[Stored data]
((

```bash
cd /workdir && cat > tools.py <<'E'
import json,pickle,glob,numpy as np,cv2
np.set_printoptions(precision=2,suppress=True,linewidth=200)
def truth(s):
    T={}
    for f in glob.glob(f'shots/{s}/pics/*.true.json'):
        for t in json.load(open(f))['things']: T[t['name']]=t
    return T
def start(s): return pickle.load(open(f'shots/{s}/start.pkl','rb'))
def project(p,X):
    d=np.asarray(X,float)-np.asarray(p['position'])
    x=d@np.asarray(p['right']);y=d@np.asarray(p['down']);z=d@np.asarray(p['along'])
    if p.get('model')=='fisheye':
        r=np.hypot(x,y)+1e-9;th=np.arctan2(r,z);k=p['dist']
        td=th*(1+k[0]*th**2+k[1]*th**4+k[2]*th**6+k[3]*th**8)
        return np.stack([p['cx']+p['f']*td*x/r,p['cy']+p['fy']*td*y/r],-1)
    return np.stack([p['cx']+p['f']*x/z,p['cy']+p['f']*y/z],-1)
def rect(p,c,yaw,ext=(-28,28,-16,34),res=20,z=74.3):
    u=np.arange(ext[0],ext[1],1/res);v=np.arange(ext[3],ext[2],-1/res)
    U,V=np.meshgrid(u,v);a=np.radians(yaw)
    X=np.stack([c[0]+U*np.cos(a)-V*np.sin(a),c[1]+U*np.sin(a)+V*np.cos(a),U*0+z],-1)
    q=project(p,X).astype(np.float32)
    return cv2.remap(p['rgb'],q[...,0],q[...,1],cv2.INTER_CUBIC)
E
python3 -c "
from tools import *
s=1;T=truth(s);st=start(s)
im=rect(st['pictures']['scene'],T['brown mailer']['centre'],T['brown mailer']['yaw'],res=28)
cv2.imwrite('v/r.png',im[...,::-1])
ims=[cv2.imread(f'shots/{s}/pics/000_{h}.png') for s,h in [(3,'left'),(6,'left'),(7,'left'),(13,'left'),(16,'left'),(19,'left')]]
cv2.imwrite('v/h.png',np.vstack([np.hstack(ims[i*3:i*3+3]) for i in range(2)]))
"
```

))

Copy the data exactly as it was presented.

```bash
cd /workdir && cat > tools.py <<'E'
import json,pickle,glob,numpy as np,cv2
np.set_printoptions(precision=2,suppress=True,linewidth=200)
def truth(s):
    T={}
    for f in glob.glob(f'shots/{s}/pics/*.true.json'):
        for t in json.load(open(f))['things']: T[t['name']]=t
    return T
def start(s): return pickle.load(open(f'shots/{s}/start.pkl','rb'))
def project(p,X):
    d=np.asarray(X,float)-np.asarray(p['position'])
    x=d@np.asarray(p['right']);y=d@np.asarray(p['down']);z=d@np.asarray(p['along'])
    if p.get('model')=='fisheye':
        r=np.hypot(x,y)+1e-9;th=np.arctan2(r,z);k=p['dist']
        td=th*(1+k[0]*th**2+k[1]*th**4+k[2]*th**6+k[3]*th**8)
        return np.stack([p['cx']+p['f']*td*x/r,p['cy']+p['fy']*td*y/r],-1)
    return np.stack([p['cx']+p['f']*x/z,p['cy']+p['f']*y/z],-1)
def rect(p,c,yaw,ext=(-28,28,-16,34),res=20,z=74.3):
    u=np.arange(ext[0],ext[1],1/res);v=np.arange(ext[3],ext[2],-1/res)
    U,V=np.meshgrid(u,v);a=np.radians(yaw)
    X=np.stack([c[0]+U*np.cos(a)-V*np.sin(a),c[1]+U*np.sin(a)+V*np.cos(a),U*0+z],-1)
    q=project(p,X).astype(np.float32)
    return cv2.remap(p['rgb'],q[...,0],q[...,1],cv2.INTER_CUBIC)
E
python3 -c "
from tools import *
s=1;T=truth(s);st=start(s)
im=rect(st['pictures']['scene'],T['brown mailer']['centre'],T['brown mailer']['yaw'],res=28)
cv2.imwrite('v/r.png',im[...,::-1])
ims=[cv2.imread(f'shots/{s}/pics/000_{h}.png') for s,h in [(3,'left'),(6,'left'),(7,'left'),(13,'left'),(16,'left'),(19,'left')]]
cv2.imwrite('v/h.png',np.vstack([np.hstack(ims[i*3:i*3+3]) for i in range(2)]))
"
```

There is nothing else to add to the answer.